Mason Amos

No. 21 – De La Salle Green Archers
- Position: Power forward / center
- League: UAAP

Personal information
- Born: August 21, 2004 (age 22) Queensland, Australia
- Listed height: 6 ft 7 in (2.01 m)

Career information
- High school: Brisbane State High
- College: Ateneo De La Salle

Career highlights
- UAAP champion (2025);

= Mason Amos =

Filipino-Australian basketball player

Mason Francis Dulieu Amos (born August 21, 2004) is a Filipino-Australian college basketball player for the De La Salle Green Archers of the University Athletic Association of the Philippines (UAAP). He previously played for the Ateneo Blue Eagles.

Internationally, he represents the Philippines, having played for the senior national team and under-18 team.

== College career ==
On April 25, 2022, Amos committed to Ateneo de Manila University (ADMU) Blue Eagles in the Philippines, coming off a high school career at Brisbane State High School in Brisbane, Queensland, Australia. He chose Ateneo stating that it was where he could have the most development potential while also focusing on academics.
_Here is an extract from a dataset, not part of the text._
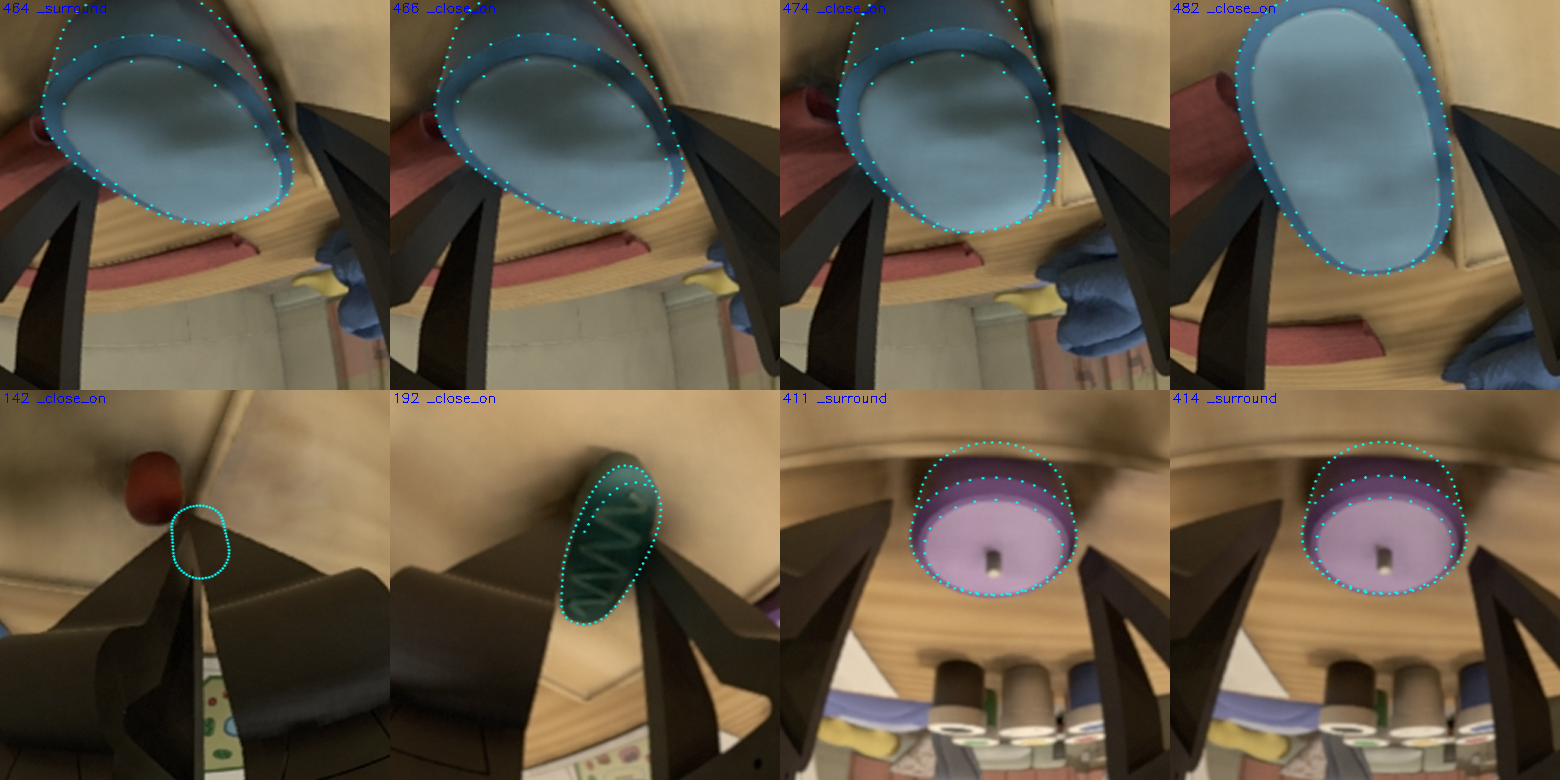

On July 1, 2024, after only one season with Ateneo, Amos made a shock move to De La Salle University (DLSU) Green Archers, switching sides in the Ateneo–La Salle rivalry. The move saw mixed reactions within the Philippine college basketball community, particularly within Ateneo, with Amos later posting an apology for the lack of consideration in his decision. Amos would be eligible to play for De La Salle starting from UAAP Season 88 in 2025. On October 12, 2025, in a game against the National University (NU) Bulldogs, Amos collided with NU forward Gelo Santiago during the fourth quarter. The following day, a diagnosis revealed that he had suffered a medial collateral ligament (MCL) injury and was expected to miss the rest of the elimination round.

== National team career ==
Amos represents the Philippines in international competitions. In 2022, he played for the national under-18 team during the 2022 FIBA U18 Asian Championship, where he became a key player. On February 23, 2023, he was called up to the senior national team for the first time for the sixth window of Asian qualifiers for the 2023 FIBA Basketball World Cup. The day after, as the youngest player in the roster, he scored 13 points in his national team debut against Lebanon.